Scaling Rails: Understanding Puma Workers, Threads, and Database Connection Pooling

Introduction
Hello folks! in this article I’m going to be going through all the needed calculations to properly tune your rails app in production. This article aims to provide a schematic for calculating the threads needed both application wise and database wise so no request or background job fails to acquire a database connection when things get heated. Let’s start.
Puma and its workers
First of all let’s start off by talking about Puma which is the default rails web server and how it operates generally.
When booting up puma. It has configurations related to the number or workers and the number of threads per worker but what are both?
When setting the worker variable to 2 for example. Puma will then fork its operating system process however many times you set worker (in our case 2). This means you will have workers count of your rails code as instances ready to serve http requests.

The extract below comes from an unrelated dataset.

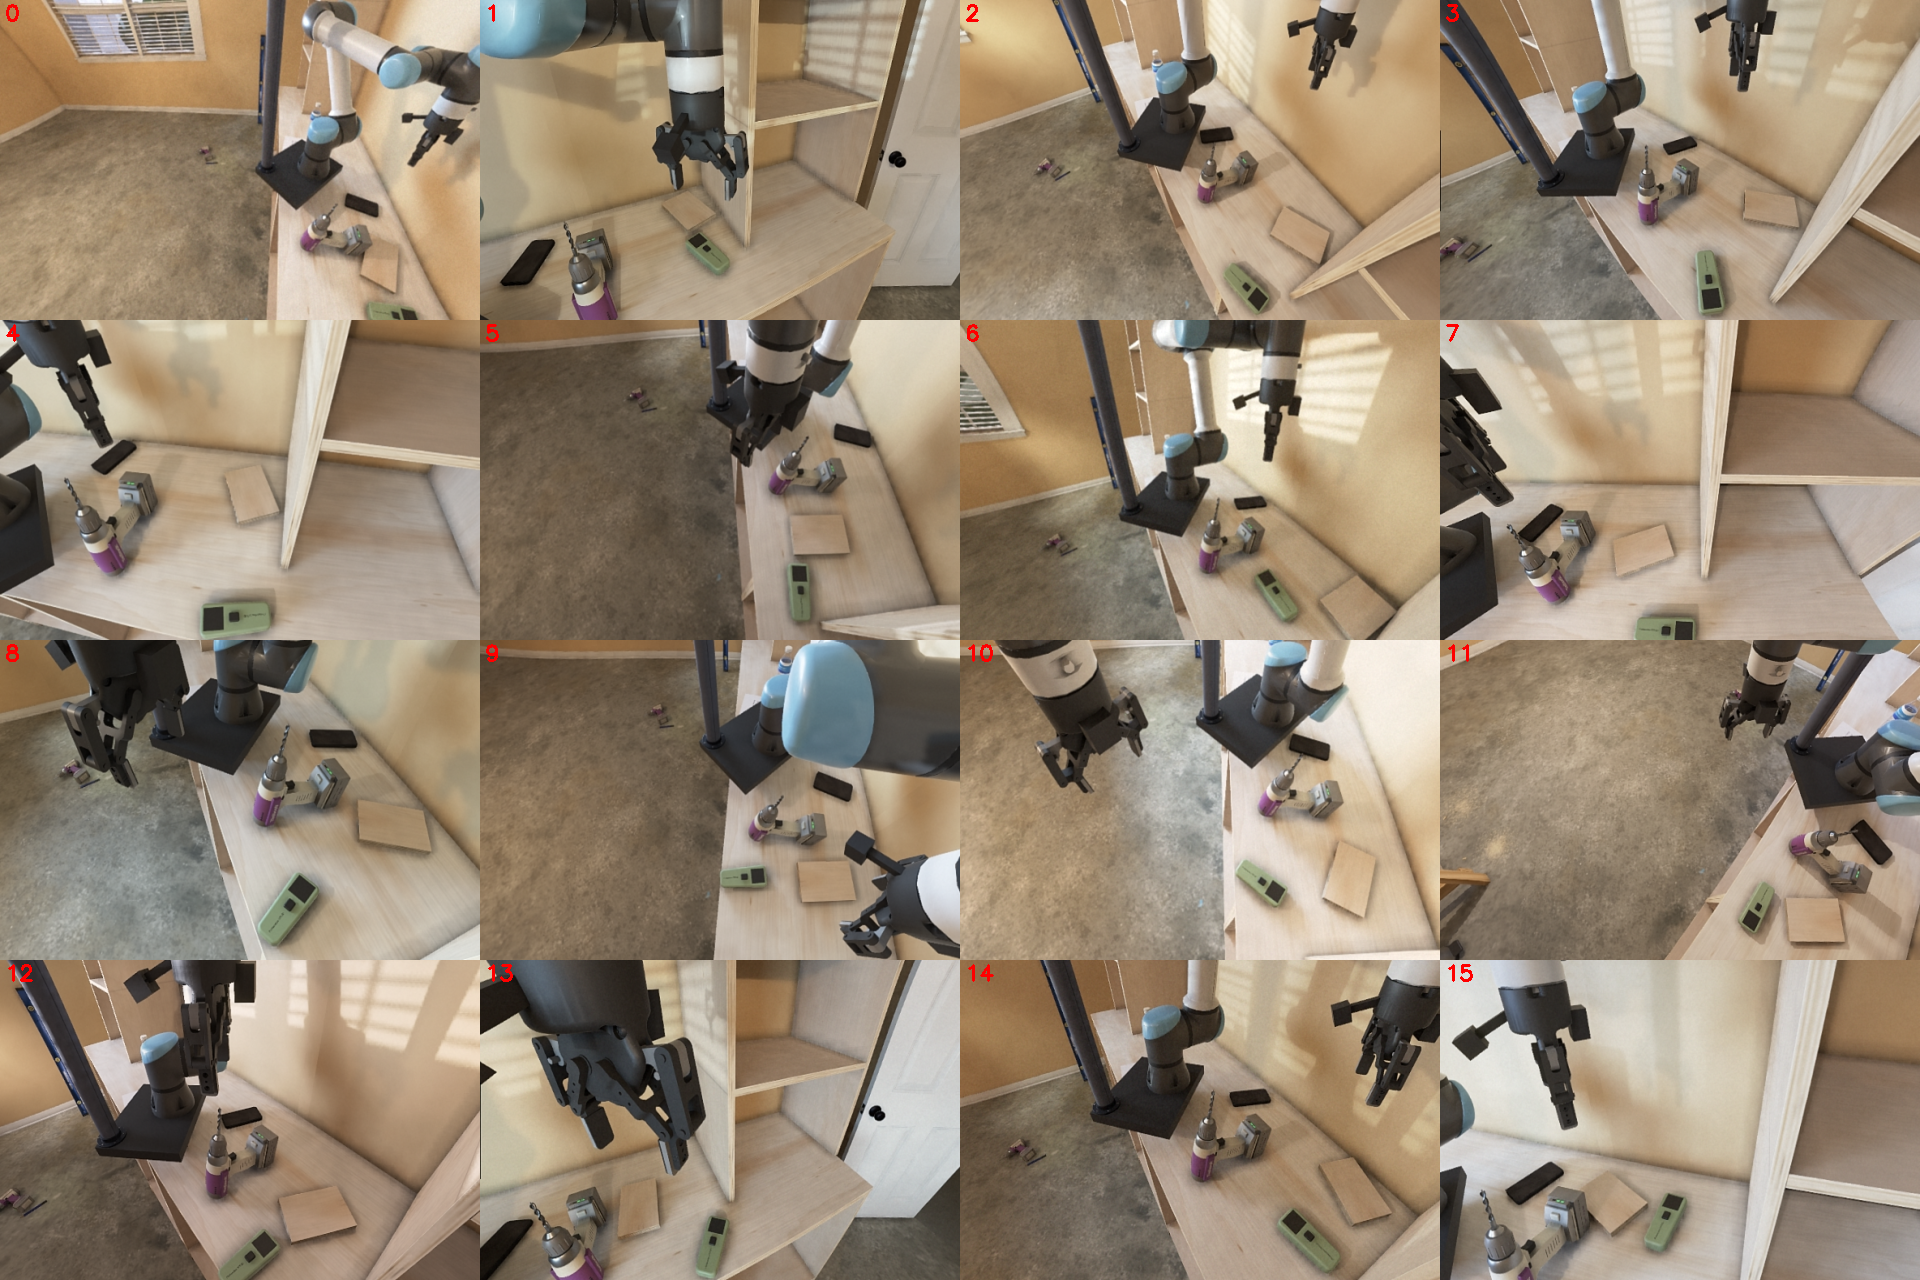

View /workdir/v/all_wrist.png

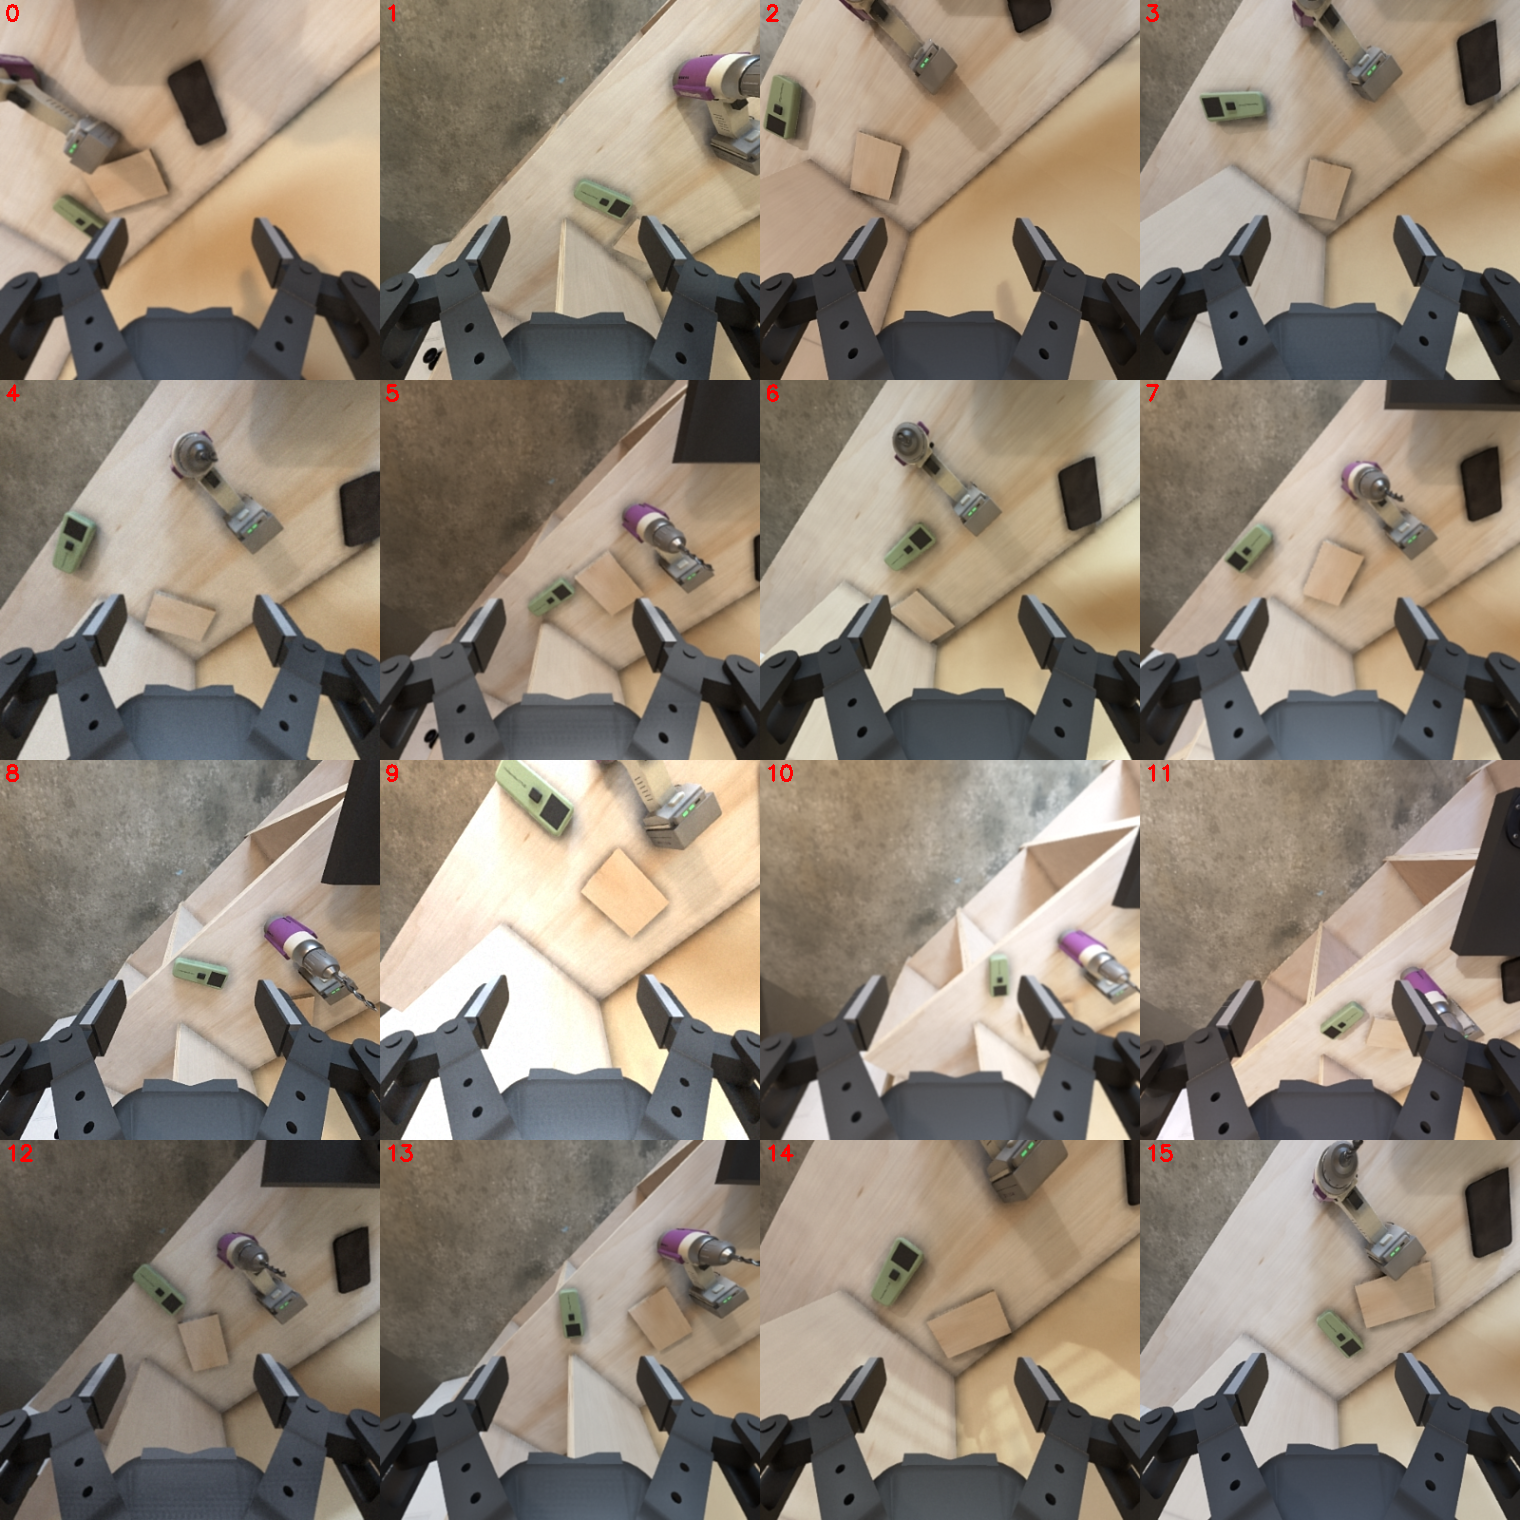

In each puma worker there will be multiple threads based on the threads configuration. However due to the GIL lock in ruby, only one thread can be executed at a moment of time unless this thread is doing some blocking operation (I/O) then the GIL lock is released and other threads can run safely.
So far that means if we have an instance with 2 workers and 2 threads per worker we will have the following number of threads:
Number of DB threads = Worker count * thread per worker = 2 × 2 = 4
That means for each thread we need to reserve a potential thread from the database connection pool because potentially every application thread might connect to the database at one point depending on the load.
Rails maintains its own database connection pool, with a new pool created for each worker process. Threads within a worker will operate on the same pool.. If a Puma Worker utilizes 5 threads per worker, then the database.yml must be configured to a connection pool of 5, since each thread could possibly establish a database connection.
Since each Worker is spawned by a system fork(), the new worker will have its own set of 5 threads to work with, and thus for the new Rails instance created, the database.yml will still be set to a connection pool of 5.
Rails Database connection pool VS Actual Database Pool
It’s important before moving forward to be able to differentiate between these two as they might confuse a lot of people. In each rails app it maintains its own database connection pool. This is nothing but a pool of threads reserved for the database connection when needed a thread gets picked from the pool, does its job and goes back to be reused again later on. It’s usually by default set by the <%= ENV.fetch("RAILS_MAX_THREADS") { 5 } %> This resembles the max threads in a single puma worker. Meaning for every instance of the ruby code invoked we will have a db pool of the thread count specified in this env.
Actual database pool for example the PostgreSQL connection pool (or the connections PostgreSQL accepts) defines how many connections the PostgreSQL server can manage simultaneously across all clients where it limits the total number of concurrent database connections the PostgreSQL server can handle. Controlled in postgresql.conf by the max_connections parameter we can alter it accordingly.
This will come in handy later on so make sure you understand the difference before proceeding.
Sidekiq
Now let’s imagine this scenario.
Postgres
max_connectionsis set to 100We have a rails app operated by Puma web server and the config is as follows:
workersis set to 5max_threadsis set to 20
Knowing this information We have 100 max_connections from Postgres side and 5×20=100 threads potentially connecting to Postgres from the Application side. They are the same count
Now comes in a background job process such as sidekiq. And sidekiq has it’s completely separate configuration regarding concurrency where concurrency is the number of threads for sidekiq to operate on.
Threads in Ruby operate under fundamentally different paradigms, largely due to the Global Interpreter Lock (GIL) in MRI Ruby. In Rails (running under a server like Puma), each thread is responsible for handling one request at a time. There is no true concurrency for CPU-bound tasks because of the GIL in MRI Ruby. Threads in Rails can perform concurrent operations when waiting for I/O-bound tasks (e.g., database queries, external API calls). During such waiting periods, other threads can process requests. A thread finishes one request entirely before moving on to the next.
In Sidekiq the GIL lock is still there but the nature of job processing makes it feel more concurrent. Because job processing might have a lot more I/O (db access, external API calls) it has a lot more context switching between threads than the web server (GIL gets released).
When tuning the postgres max_connections we need to make sure that we take sidekiq into consideration.
The equation becomes as follows:
pg_max_connections = (Puma worker count * RAILS_MAX THREADS) + (Sidekiq concurrency * Sidekiq process count)
Meaning if we have 1 sidekiq process with a concurrency of 5 We need to increase the max_connections from 100 to 105 so each thread can potentially grab a connection to the database.
Summary
When stress testing and scaling a Rails application, it’s crucial to understand how all components work together seamlessly. A lack of database connections leading to 500 errors is one of the worst experiences a user can face, and addressing this should be a top priority. By gaining deeper insights into these mechanisms, you can ensure your application is resilient, scalable, and user-friendly. I hope this article has helped clarify these concepts, and I look forward to sharing more in the next one!